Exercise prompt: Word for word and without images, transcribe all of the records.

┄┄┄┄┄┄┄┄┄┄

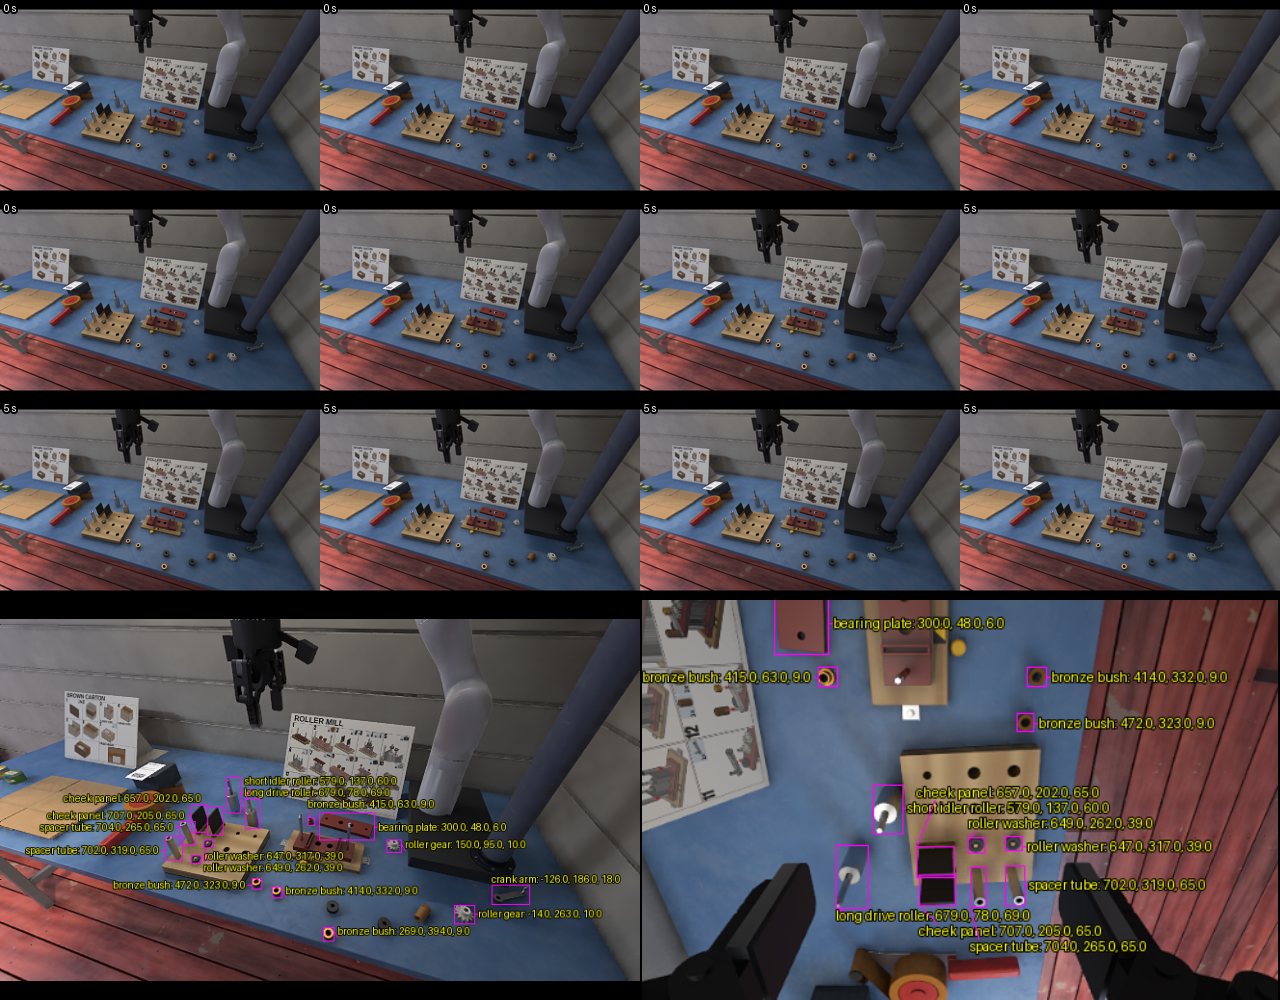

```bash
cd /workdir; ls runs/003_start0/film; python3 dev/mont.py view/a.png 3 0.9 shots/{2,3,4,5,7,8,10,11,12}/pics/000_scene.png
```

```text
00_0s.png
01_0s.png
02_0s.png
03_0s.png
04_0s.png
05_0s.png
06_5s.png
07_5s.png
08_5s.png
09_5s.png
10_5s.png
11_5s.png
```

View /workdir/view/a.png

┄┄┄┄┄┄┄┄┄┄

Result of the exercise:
```bash
cd /workdir; ls runs/003_start0/film; python3 dev/mont.py view/a.png 3 0.9 shots/{2,3,4,5,7,8,10,11,12}/pics/000_scene.png
```

```text
00_0s.png
01_0s.png
02_0s.png
03_0s.png
04_0s.png
05_0s.png
06_5s.png
07_5s.png
08_5s.png
09_5s.png
10_5s.png
11_5s.png
```

View /workdir/view/a.png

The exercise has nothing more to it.